Des dizaines de dignitaires étrangers devaient y participer.
"Les risques liés à l'épidémie, dont le pic ne sera pas encore atteint (le 9 mai), sont encore extrêmement élevés et cela ne me donne pas le droit de lancer les préparatifs en vue de la parade et des autres événements de masse", a déclaré Vladimir Poutine au cours d'une réunion télévisée avec son Conseil de sécurité.
"Nous sommes devant un choix difficile : la date du 9 mai est pour nous sacrée, mais la vie de chaque personne n'a pas de prix", a poursuivi le président russe, ajoutant que toutes les célébrations seront organisées plus tard cette année, lorsque la menace sera écartée.
Cette mesure fait suite à un appel d'associations d'anciens combattants mercredi à reporter le défilé auquel 15.000 soldats devaient prendre part, au nom de la sécurité sanitaire du public.

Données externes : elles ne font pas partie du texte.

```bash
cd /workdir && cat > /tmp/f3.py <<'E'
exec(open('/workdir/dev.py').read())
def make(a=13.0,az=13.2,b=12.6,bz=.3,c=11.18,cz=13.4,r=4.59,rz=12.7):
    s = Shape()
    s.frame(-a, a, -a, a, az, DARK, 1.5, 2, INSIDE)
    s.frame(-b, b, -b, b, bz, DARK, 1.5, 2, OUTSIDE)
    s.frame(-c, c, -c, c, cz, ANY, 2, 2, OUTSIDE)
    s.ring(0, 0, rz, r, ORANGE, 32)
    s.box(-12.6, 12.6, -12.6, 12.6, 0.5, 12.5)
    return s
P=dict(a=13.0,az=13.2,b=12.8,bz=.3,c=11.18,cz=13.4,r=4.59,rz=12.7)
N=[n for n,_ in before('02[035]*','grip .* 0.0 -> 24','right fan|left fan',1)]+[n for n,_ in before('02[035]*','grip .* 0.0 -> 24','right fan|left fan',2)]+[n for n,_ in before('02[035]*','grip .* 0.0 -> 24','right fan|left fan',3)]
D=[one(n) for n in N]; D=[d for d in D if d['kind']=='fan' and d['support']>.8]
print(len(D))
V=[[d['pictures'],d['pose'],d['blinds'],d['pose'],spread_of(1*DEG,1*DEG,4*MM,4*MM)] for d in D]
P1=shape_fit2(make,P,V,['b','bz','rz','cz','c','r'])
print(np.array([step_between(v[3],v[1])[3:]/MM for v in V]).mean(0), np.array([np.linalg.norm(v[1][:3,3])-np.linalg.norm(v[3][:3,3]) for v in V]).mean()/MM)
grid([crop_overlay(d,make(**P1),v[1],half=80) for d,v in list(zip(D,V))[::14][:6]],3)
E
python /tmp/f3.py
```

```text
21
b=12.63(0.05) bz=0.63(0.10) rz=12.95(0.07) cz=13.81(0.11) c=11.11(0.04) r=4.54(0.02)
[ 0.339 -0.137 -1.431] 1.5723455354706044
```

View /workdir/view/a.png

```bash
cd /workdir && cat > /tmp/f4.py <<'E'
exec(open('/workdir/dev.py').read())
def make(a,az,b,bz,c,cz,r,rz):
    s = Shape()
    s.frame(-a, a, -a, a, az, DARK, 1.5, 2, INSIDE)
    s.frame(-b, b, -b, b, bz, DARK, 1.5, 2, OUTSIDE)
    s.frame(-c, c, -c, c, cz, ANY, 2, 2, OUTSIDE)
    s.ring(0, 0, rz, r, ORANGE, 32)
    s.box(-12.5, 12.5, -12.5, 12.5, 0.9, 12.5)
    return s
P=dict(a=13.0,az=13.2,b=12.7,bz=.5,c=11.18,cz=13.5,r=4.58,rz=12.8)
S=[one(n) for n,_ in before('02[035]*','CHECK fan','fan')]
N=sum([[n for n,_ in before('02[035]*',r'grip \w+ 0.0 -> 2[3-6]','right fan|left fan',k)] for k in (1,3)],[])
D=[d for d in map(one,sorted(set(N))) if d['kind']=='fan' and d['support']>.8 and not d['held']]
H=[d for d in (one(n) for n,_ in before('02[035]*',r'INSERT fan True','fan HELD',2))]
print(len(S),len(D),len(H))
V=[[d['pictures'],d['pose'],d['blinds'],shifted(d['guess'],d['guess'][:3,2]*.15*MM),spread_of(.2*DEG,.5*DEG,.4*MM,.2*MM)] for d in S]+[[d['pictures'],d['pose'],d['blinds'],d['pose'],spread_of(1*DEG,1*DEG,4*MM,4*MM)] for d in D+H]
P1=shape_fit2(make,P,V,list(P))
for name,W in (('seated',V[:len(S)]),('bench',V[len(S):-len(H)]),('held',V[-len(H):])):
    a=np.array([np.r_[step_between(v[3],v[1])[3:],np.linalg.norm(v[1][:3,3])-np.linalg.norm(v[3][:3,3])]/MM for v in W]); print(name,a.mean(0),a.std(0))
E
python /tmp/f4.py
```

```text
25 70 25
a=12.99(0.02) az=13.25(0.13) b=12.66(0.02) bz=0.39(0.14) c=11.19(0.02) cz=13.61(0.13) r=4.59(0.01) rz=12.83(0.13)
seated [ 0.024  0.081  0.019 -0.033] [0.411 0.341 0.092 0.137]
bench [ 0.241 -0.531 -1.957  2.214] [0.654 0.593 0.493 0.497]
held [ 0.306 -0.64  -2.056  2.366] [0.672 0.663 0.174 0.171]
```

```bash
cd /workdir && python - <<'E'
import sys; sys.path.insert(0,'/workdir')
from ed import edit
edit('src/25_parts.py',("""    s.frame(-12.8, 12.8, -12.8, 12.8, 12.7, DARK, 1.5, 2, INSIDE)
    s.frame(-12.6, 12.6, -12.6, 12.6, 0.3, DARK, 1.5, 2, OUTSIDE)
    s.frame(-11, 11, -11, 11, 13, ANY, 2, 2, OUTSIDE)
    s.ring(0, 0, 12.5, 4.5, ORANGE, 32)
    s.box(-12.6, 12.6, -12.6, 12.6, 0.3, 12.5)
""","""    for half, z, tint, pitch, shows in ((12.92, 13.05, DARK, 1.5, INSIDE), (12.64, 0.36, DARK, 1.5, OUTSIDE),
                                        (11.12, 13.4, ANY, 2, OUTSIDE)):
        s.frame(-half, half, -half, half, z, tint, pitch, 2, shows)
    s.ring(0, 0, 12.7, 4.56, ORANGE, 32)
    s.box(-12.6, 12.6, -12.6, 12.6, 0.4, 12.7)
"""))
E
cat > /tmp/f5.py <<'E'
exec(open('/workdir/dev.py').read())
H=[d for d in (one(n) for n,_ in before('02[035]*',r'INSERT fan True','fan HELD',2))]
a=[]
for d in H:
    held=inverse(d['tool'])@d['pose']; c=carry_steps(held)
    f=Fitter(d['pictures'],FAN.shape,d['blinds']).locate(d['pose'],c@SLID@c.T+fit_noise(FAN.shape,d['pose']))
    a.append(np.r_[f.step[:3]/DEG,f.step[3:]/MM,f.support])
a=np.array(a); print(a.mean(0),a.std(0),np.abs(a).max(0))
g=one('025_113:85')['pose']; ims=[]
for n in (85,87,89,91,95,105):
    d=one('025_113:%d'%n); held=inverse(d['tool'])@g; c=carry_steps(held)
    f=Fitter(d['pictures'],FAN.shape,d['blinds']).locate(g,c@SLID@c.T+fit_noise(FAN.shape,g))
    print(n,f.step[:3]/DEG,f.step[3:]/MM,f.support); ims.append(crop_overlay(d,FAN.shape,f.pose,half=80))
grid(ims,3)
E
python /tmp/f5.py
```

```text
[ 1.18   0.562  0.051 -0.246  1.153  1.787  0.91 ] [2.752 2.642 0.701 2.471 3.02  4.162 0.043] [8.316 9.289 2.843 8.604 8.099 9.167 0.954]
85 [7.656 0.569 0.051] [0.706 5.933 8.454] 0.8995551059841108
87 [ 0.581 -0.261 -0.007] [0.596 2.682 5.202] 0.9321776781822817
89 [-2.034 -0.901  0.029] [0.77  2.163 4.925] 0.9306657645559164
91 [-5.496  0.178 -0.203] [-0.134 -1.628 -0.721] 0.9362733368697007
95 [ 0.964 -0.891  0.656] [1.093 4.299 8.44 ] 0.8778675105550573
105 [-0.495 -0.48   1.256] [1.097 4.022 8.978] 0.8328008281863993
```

La décision a été prise à un moment où, depuis le début de la semaine surtout, la Russie bat tous les jours ses records de contaminations quotidiennes, en particulier à Moscou, et où le pic de la propagation ne semble pas atteint. Jeudi, ce pays avait recensé 27.938 malades et 232 morts.
M. Poutine a depuis des années placé l'importance du rôle de l'URSS dans la défaite nazie au coeur d'un discours de puissance et de prestige russes. Il est aussi au coeur d'une bataille autour de la mémoire et de l'histoire avec ses adversaires géopolitiques occidentaux.
La Russie n'a eu cesse d'accuser Européens et Américains de minimiser le rôle des Soviétiques dans la défaite nazie, malgré ses 27 millions de morts selon les chiffres officiels. Moscou y voit la preuve d'une politique russophobe et de falsification historique.
M. Poutine a aussi accusé Varsovie de complicité avec Hitler et aussi relativisé l'importance du pacte germano-soviétique de 1939 dont des clauses secrètes avaient organisé le partage de la Pologne entre l'URSS et l'Allemagne, ouvrant la voie à l'invasion nazie.
Ces positionnements de plus en plus marqués interviennent en outre dans le cadre d'une politique étrangère toujours plus offensive qui a signifié ces dernières années un retour triomphant de la Russie sur la scène internationale.
Selon les Occidentaux, il s'agit d'un retour belliqueux et agressif qui s'est fait notamment au mépris du droit international, avec l'annexion de la Crimée ukrainienne en 2014, au prix d'exactions et de bombardements meurtriers en Syrie et d'une guerre civile instiguée par Moscou dans l'est de l'Ukraine.